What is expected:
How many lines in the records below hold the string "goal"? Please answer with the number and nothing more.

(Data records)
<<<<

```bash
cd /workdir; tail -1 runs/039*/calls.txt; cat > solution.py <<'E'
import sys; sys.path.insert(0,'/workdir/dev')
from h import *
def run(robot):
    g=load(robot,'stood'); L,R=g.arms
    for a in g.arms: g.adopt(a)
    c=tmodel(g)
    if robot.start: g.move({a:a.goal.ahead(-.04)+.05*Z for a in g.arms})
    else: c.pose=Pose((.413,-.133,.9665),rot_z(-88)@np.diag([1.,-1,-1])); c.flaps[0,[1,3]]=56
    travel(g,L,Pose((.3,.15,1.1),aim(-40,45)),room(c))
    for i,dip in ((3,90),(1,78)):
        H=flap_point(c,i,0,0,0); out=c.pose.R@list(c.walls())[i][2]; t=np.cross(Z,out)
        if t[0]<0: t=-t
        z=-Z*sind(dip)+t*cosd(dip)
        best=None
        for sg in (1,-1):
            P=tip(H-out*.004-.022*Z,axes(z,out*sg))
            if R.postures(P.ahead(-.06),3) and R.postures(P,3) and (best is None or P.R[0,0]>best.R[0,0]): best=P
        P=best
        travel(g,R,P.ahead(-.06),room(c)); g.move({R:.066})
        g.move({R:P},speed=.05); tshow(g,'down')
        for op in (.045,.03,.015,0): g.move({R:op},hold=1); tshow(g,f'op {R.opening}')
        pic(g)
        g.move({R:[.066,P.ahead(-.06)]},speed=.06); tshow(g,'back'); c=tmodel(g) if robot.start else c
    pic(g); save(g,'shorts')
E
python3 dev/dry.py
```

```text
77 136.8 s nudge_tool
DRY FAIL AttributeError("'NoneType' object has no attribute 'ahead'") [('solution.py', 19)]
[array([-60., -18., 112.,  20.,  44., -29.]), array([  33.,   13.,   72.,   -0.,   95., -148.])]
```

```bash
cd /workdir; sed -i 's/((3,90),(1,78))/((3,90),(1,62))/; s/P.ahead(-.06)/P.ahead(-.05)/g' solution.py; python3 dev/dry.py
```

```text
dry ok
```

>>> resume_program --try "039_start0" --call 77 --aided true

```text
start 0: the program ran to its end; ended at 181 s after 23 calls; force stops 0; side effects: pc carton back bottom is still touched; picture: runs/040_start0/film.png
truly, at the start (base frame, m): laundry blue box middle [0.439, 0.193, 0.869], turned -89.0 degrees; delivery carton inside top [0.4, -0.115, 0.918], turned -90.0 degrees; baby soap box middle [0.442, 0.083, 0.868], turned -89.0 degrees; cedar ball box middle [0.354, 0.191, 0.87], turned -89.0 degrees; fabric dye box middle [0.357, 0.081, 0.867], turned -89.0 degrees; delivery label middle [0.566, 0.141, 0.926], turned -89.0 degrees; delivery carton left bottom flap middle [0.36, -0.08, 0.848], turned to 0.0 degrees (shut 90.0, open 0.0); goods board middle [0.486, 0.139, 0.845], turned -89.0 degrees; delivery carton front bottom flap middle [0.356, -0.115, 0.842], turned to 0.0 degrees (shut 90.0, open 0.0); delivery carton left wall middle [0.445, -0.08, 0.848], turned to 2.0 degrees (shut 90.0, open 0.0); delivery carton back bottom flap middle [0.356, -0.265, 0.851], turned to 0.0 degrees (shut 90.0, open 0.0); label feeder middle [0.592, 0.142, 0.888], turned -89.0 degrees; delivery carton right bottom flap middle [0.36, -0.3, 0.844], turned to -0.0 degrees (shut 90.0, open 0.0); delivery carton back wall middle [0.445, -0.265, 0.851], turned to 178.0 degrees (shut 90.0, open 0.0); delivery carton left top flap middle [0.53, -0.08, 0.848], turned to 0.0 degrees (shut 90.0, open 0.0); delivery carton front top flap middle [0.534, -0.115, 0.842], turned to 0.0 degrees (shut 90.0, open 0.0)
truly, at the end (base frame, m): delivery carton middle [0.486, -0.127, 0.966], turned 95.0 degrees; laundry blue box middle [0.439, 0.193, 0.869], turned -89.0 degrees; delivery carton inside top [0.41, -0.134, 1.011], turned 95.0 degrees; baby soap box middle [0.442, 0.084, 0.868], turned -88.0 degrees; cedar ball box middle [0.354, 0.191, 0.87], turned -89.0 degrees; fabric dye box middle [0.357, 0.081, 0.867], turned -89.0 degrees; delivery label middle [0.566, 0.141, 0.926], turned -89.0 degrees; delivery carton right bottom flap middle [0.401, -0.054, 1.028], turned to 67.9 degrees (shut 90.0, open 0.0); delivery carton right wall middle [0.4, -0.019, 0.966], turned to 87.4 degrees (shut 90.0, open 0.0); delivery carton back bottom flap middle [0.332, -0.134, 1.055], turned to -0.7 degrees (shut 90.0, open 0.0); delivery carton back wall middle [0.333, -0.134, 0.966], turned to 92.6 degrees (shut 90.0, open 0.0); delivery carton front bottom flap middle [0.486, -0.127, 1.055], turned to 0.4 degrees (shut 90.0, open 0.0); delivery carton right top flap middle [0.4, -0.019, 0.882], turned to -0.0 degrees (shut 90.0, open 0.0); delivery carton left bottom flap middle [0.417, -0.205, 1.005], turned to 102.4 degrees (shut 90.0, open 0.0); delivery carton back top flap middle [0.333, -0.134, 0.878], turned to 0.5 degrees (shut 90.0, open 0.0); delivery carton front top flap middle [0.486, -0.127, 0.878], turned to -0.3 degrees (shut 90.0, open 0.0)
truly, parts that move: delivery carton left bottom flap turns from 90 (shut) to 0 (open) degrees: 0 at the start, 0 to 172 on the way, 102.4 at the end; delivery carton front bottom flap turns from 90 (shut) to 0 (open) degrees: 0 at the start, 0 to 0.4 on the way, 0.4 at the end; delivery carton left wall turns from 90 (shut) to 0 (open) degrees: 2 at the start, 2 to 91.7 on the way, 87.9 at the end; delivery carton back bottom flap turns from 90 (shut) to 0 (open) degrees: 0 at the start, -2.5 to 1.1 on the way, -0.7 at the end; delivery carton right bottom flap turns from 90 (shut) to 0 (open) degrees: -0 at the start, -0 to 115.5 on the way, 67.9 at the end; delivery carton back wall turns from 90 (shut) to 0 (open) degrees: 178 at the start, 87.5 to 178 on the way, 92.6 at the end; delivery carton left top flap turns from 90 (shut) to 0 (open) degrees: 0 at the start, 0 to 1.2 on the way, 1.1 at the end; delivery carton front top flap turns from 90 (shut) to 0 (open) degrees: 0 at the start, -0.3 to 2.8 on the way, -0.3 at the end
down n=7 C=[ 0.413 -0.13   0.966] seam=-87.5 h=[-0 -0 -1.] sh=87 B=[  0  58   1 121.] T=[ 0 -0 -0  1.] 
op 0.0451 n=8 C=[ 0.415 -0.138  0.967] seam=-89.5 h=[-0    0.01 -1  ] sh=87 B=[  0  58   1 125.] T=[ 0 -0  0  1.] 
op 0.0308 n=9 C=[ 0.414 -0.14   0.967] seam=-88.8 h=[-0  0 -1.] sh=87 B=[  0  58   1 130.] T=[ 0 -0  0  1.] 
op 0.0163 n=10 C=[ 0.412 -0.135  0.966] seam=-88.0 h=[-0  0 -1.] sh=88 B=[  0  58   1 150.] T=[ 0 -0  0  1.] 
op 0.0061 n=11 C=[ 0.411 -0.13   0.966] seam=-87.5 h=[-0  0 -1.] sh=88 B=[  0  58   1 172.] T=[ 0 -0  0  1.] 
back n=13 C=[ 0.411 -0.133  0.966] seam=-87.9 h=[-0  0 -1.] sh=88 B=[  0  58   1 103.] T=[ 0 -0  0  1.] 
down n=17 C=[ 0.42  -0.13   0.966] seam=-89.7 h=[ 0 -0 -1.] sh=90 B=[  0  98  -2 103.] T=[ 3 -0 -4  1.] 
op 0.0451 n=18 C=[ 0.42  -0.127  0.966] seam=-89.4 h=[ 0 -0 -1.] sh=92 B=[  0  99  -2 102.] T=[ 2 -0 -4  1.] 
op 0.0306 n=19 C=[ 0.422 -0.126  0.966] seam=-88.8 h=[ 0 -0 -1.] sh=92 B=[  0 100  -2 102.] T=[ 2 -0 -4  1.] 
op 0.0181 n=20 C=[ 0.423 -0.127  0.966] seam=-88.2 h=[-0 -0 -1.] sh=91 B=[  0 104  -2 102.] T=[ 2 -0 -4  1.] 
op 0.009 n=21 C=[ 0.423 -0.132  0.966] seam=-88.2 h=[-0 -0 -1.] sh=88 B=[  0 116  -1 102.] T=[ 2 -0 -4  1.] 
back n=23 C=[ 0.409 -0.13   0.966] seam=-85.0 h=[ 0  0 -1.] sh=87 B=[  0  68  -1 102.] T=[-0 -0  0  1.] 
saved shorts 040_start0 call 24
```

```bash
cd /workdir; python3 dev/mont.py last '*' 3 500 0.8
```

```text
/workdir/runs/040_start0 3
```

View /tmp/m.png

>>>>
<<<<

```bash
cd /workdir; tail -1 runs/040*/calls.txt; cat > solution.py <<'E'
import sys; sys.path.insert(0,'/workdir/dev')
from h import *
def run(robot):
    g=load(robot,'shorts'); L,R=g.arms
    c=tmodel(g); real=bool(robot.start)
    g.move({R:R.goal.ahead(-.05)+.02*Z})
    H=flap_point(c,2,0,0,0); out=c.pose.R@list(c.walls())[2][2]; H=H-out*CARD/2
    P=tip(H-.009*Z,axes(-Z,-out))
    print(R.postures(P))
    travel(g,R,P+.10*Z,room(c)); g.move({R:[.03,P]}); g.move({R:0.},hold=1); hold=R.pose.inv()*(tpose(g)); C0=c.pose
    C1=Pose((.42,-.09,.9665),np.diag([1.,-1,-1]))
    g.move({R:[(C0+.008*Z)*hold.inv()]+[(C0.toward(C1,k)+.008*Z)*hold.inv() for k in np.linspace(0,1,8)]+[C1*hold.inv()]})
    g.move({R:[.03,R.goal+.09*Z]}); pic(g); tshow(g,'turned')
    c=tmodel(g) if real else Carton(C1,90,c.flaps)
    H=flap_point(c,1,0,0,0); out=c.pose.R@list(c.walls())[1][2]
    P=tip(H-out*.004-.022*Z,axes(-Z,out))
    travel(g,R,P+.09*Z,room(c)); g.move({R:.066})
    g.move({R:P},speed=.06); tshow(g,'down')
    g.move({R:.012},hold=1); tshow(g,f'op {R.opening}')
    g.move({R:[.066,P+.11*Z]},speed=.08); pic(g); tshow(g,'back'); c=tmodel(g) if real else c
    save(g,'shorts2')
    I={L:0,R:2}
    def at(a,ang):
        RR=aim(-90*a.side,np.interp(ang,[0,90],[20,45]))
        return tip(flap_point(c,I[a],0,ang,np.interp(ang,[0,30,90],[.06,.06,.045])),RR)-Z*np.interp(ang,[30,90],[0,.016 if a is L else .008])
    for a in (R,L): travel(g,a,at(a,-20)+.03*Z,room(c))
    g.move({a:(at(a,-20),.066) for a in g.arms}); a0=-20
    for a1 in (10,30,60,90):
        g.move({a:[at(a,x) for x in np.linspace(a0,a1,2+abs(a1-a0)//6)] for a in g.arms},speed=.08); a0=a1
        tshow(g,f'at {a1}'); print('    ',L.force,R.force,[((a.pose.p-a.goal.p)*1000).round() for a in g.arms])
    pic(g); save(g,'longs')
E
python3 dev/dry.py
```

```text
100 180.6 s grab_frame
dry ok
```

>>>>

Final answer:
4